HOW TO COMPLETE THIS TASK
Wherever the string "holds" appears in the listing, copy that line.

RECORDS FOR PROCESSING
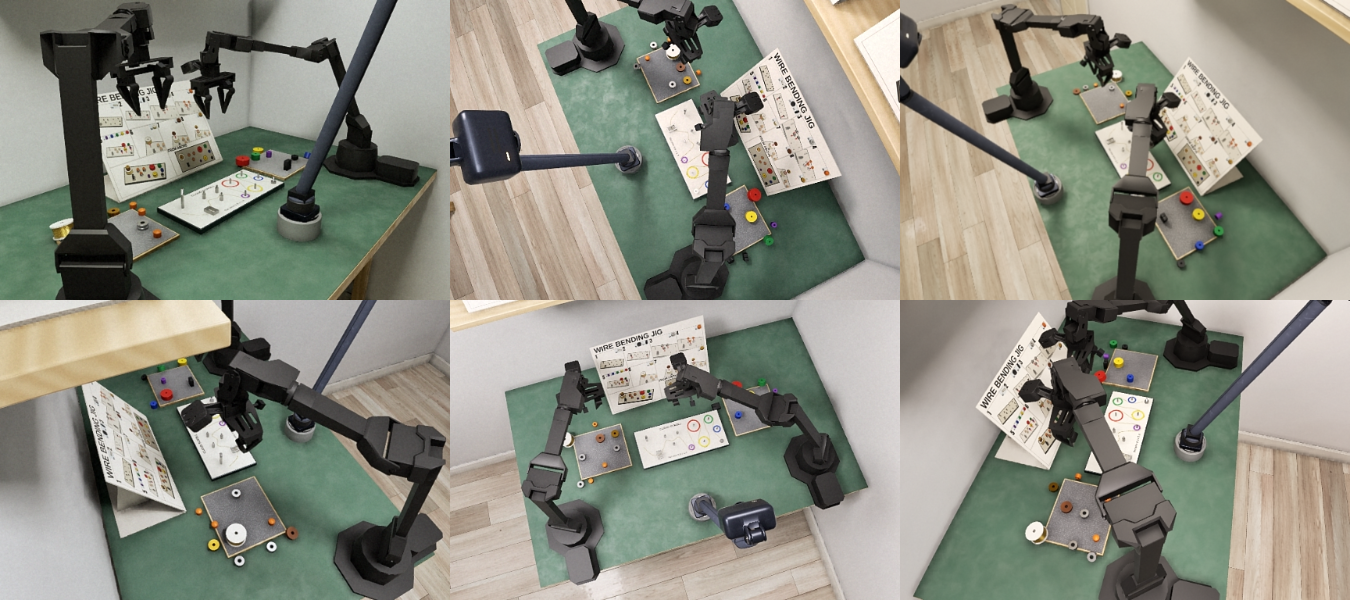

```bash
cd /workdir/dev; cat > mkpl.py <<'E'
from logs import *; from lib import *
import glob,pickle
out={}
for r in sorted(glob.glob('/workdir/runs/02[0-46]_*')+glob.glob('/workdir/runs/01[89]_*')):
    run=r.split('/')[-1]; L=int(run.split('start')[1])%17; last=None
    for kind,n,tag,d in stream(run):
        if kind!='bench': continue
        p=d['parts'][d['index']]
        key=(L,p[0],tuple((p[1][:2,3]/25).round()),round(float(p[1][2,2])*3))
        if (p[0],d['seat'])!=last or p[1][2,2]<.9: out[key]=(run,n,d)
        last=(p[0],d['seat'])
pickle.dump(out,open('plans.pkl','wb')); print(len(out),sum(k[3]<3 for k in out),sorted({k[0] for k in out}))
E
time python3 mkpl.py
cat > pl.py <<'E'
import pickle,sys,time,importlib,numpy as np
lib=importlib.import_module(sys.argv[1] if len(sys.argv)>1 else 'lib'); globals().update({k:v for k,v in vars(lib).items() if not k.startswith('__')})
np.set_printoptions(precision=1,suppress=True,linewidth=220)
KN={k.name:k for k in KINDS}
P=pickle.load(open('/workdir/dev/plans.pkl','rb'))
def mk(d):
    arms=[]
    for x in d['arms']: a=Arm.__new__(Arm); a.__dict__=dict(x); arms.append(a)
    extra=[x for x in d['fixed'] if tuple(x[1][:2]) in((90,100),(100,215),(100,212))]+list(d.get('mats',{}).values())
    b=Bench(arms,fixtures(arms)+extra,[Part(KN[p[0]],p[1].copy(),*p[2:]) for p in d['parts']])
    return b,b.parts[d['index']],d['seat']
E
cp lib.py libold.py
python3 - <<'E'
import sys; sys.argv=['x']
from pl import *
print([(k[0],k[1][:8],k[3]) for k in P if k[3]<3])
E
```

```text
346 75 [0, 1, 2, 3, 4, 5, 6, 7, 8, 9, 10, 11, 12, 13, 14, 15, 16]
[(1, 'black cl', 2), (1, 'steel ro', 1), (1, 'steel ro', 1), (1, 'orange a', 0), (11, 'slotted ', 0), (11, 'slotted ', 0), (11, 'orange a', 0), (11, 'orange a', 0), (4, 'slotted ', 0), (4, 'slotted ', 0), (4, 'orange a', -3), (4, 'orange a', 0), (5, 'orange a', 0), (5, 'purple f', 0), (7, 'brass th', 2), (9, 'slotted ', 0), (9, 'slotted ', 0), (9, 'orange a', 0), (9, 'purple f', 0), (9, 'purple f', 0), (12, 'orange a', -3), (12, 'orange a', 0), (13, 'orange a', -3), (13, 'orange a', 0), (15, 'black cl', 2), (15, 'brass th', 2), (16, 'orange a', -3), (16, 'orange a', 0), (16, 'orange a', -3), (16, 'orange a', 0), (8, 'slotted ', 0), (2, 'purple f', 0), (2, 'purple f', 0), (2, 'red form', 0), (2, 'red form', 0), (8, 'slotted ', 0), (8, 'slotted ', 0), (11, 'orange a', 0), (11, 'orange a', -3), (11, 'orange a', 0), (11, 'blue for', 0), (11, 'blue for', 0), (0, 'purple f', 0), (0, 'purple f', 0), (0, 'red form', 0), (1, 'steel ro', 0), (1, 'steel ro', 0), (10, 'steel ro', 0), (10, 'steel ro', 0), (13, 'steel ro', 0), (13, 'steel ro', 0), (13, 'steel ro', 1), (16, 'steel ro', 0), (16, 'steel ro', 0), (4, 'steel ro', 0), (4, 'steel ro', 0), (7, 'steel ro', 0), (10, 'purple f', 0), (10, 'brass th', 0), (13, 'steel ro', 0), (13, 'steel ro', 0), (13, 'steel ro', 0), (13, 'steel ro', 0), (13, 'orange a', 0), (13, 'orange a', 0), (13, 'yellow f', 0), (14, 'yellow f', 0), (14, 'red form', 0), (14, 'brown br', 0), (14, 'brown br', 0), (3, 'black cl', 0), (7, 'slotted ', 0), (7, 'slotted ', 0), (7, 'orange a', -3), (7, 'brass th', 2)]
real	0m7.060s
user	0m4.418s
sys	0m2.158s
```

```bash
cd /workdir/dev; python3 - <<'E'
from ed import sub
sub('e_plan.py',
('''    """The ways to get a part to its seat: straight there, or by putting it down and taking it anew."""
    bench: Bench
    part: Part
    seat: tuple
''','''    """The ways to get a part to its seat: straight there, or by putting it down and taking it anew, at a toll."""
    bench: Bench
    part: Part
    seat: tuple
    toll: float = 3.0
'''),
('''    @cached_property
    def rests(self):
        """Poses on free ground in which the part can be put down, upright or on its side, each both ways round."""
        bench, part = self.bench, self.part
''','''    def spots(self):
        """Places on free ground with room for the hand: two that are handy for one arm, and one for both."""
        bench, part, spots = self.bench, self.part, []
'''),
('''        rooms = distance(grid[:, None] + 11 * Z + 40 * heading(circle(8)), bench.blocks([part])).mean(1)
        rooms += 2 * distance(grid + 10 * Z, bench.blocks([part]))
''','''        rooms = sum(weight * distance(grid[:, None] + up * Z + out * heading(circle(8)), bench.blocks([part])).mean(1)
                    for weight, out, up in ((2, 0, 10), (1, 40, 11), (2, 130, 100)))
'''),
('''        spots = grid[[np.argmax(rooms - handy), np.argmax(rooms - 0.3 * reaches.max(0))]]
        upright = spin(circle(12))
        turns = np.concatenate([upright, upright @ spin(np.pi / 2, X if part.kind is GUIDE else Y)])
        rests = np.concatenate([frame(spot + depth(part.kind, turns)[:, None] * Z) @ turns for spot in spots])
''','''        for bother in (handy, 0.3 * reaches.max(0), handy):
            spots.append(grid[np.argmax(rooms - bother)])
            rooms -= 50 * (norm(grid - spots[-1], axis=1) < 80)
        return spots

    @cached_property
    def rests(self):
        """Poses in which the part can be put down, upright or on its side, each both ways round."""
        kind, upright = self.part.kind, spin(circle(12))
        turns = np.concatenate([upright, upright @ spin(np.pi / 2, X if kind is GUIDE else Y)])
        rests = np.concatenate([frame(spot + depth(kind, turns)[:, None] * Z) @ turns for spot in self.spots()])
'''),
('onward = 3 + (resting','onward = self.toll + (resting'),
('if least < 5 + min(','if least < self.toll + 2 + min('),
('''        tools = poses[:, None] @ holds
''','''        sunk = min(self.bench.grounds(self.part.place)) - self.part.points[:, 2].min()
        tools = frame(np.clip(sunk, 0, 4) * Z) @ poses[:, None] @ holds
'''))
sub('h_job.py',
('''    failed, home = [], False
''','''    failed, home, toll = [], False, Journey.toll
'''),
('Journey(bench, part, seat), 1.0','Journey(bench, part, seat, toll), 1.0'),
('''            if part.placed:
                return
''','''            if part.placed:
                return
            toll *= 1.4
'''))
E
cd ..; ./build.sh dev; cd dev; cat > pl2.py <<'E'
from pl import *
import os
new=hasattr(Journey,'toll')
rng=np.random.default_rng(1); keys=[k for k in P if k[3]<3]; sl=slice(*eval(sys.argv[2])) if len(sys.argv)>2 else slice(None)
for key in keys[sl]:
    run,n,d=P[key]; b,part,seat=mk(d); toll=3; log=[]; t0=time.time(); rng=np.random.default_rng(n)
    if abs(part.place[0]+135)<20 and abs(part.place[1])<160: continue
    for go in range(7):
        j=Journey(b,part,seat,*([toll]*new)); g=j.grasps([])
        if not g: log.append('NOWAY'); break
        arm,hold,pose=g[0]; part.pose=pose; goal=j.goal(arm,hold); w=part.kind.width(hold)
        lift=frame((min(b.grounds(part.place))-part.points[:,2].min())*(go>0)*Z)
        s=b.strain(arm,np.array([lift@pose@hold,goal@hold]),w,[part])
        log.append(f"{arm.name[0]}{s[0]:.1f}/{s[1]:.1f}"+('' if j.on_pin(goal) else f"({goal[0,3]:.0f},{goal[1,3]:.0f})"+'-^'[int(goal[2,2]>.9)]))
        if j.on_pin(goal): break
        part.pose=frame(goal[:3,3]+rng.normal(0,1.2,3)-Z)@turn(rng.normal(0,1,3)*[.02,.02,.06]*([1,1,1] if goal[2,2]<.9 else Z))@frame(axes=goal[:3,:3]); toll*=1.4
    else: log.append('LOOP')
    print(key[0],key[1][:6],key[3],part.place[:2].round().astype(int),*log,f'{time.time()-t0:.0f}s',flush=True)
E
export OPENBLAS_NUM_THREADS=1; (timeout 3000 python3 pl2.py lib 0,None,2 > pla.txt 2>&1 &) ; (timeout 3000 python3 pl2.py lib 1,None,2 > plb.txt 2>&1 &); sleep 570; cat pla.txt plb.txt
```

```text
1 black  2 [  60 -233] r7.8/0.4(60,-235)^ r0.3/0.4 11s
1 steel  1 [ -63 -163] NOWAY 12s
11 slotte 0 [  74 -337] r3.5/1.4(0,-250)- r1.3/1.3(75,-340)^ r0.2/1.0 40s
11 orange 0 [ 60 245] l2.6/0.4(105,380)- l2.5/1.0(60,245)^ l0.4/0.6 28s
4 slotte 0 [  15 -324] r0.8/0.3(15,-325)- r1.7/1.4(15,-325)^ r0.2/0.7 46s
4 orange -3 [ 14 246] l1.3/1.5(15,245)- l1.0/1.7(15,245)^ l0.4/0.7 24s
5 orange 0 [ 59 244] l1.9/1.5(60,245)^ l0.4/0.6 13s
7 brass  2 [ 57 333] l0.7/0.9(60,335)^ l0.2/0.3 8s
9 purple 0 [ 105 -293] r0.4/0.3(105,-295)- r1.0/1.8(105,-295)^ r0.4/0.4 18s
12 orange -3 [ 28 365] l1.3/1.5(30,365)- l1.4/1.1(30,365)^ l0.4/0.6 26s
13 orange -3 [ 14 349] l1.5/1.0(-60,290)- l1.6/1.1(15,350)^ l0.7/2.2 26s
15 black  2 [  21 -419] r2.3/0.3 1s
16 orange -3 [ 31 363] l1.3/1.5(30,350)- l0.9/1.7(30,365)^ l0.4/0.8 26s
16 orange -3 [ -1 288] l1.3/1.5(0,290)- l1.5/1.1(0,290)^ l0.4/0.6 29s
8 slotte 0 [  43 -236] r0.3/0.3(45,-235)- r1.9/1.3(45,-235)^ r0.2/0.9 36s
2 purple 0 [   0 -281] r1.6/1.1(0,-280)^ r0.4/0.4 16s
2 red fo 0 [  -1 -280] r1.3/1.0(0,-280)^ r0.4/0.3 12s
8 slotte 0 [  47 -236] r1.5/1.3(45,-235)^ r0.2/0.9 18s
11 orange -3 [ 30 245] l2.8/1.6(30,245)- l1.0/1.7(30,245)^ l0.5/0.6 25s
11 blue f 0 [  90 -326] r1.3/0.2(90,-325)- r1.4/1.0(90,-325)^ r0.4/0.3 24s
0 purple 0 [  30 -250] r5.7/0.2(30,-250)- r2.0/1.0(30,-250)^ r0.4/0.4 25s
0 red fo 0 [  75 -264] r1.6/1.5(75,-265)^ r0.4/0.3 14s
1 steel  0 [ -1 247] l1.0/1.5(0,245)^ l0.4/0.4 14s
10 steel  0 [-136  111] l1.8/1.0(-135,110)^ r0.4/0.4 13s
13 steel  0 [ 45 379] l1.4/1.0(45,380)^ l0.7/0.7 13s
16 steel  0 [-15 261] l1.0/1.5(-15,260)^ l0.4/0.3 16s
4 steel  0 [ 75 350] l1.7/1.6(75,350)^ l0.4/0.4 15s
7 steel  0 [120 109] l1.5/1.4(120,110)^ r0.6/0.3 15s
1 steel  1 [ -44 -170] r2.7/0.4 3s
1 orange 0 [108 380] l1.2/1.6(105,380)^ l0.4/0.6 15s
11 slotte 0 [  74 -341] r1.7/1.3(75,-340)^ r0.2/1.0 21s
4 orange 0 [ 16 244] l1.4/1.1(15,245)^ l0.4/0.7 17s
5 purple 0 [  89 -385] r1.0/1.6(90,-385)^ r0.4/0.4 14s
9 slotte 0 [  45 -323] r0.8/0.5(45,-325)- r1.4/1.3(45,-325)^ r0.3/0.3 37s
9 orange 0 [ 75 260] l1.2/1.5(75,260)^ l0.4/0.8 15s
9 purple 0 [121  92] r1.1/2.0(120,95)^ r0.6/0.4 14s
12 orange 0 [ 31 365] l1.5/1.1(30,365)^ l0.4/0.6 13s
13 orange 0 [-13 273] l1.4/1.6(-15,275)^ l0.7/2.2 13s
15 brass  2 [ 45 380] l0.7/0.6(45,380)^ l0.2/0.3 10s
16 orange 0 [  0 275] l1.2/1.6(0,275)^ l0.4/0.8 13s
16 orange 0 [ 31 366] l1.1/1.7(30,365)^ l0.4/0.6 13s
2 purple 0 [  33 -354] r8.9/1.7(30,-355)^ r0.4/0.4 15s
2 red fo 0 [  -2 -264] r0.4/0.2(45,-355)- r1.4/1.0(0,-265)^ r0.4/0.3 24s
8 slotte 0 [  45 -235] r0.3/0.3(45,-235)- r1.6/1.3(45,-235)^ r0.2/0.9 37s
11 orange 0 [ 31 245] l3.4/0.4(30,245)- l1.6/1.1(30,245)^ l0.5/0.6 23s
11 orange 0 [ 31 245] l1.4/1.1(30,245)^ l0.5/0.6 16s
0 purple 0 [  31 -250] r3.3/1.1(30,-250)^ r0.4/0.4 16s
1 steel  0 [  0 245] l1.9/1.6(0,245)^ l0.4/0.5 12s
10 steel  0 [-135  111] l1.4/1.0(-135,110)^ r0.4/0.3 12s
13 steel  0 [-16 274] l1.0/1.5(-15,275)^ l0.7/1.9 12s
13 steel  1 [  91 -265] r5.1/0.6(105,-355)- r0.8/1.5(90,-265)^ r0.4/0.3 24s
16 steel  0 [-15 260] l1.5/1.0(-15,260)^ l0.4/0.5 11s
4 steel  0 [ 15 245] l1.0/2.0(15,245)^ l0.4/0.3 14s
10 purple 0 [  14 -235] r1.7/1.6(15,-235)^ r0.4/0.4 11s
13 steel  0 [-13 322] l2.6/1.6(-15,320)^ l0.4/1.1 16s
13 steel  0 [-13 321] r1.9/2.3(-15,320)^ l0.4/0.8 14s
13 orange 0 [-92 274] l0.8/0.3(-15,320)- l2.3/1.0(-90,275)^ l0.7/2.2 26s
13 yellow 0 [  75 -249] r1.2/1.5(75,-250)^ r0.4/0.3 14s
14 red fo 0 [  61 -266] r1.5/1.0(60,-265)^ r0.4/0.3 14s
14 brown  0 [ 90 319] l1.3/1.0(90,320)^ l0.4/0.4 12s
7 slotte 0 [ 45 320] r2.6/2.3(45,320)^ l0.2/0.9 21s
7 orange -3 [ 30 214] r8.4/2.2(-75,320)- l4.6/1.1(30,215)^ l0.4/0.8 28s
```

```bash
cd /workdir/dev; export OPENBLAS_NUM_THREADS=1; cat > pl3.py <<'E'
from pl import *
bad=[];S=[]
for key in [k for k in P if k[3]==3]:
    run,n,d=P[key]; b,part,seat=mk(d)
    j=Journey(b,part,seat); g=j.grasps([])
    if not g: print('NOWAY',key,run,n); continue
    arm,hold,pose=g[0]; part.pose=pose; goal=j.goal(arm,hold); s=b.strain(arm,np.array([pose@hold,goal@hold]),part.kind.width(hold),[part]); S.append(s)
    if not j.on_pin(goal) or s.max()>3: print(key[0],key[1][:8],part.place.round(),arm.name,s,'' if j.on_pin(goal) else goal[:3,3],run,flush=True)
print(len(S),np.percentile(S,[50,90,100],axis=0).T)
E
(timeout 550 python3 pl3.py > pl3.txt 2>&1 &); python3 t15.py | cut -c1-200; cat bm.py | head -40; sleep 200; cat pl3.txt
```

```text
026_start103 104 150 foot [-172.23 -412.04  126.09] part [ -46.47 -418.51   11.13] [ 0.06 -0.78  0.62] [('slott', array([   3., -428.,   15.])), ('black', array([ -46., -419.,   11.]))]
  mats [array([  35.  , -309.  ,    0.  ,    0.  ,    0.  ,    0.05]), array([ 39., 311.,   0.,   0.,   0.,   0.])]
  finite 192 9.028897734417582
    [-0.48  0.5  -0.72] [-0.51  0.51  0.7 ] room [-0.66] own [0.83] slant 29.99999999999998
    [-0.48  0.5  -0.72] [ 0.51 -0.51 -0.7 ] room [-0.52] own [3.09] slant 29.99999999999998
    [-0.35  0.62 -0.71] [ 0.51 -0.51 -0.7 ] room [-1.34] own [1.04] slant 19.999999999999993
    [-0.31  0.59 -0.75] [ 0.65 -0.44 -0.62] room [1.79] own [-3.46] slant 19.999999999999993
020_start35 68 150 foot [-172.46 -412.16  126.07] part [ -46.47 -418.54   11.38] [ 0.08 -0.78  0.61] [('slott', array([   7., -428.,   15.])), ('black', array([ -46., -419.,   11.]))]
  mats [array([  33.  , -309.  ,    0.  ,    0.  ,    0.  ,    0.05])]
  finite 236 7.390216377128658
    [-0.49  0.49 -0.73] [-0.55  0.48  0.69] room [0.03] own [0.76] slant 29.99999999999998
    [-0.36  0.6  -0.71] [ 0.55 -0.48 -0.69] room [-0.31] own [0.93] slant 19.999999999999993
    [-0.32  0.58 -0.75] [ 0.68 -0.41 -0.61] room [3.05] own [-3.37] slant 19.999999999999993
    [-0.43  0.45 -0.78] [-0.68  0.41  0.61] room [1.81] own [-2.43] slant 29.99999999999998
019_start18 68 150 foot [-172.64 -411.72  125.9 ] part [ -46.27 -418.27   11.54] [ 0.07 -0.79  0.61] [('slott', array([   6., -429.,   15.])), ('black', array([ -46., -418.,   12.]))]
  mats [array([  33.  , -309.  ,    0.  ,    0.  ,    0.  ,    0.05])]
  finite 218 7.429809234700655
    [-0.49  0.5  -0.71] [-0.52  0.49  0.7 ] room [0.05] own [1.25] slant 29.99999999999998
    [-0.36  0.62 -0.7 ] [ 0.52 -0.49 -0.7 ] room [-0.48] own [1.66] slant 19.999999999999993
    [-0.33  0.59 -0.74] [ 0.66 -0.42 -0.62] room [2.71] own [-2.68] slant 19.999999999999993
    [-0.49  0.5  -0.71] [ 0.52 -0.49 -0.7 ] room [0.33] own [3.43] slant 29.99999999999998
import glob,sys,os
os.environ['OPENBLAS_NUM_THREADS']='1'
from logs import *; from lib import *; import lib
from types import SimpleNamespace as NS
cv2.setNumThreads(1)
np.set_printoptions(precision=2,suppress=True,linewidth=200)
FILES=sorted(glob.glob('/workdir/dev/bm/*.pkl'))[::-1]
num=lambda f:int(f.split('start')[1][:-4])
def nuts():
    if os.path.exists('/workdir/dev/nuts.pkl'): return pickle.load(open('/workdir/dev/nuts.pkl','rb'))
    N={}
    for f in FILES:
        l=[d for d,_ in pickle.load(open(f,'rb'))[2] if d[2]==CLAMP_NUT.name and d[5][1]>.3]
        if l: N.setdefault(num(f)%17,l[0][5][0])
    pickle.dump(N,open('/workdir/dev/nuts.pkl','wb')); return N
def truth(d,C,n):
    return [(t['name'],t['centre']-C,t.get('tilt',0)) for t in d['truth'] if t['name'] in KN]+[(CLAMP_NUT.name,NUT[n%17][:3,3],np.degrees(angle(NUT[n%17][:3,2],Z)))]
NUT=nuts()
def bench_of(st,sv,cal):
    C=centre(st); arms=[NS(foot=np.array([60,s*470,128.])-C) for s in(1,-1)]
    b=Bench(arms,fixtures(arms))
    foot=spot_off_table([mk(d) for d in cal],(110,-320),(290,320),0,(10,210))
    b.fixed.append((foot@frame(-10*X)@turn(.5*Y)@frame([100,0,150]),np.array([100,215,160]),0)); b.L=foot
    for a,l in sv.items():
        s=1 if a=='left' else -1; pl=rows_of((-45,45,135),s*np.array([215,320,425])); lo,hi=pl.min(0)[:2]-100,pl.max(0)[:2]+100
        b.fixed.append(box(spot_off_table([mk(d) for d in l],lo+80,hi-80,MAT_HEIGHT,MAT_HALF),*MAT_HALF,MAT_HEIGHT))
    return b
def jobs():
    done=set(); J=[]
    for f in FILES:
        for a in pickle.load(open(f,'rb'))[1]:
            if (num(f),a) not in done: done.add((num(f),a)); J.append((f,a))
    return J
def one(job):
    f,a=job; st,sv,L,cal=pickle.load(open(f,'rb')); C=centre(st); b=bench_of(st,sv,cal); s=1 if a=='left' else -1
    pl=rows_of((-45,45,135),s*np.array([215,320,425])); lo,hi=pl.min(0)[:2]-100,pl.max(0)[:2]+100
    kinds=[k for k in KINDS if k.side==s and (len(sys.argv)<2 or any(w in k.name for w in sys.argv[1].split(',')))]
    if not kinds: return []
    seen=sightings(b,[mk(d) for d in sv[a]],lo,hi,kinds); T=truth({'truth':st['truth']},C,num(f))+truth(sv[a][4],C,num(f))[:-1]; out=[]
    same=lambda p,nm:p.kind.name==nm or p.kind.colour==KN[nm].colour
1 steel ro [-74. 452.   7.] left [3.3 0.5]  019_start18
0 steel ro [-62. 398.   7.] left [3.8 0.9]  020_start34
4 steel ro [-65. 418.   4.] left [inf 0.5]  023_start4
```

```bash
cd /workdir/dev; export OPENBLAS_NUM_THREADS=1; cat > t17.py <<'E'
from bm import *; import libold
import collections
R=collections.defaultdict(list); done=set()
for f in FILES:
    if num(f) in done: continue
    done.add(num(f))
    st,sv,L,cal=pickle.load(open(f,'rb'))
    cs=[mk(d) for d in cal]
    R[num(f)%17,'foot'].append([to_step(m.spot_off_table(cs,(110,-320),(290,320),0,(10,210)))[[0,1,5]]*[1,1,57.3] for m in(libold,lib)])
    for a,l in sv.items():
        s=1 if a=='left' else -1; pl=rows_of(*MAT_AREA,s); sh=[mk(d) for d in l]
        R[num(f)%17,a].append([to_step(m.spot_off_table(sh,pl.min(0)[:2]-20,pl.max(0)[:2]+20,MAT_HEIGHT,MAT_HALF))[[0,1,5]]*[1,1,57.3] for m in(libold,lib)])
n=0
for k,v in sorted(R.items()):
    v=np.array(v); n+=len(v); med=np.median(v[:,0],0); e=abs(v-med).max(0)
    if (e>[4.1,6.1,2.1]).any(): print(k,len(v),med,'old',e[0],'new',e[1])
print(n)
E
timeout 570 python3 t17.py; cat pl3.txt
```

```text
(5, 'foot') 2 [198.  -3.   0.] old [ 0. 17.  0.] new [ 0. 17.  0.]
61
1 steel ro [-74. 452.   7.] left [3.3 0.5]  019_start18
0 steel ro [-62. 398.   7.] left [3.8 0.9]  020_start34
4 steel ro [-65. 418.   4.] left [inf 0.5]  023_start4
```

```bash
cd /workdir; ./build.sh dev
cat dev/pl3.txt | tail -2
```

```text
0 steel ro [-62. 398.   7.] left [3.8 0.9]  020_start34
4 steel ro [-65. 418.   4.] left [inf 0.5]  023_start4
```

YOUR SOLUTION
('''        tools = poses[:, None] @ holds
        tools = frame(np.clip(sunk, 0, 4) * Z) @ poses[:, None] @ holds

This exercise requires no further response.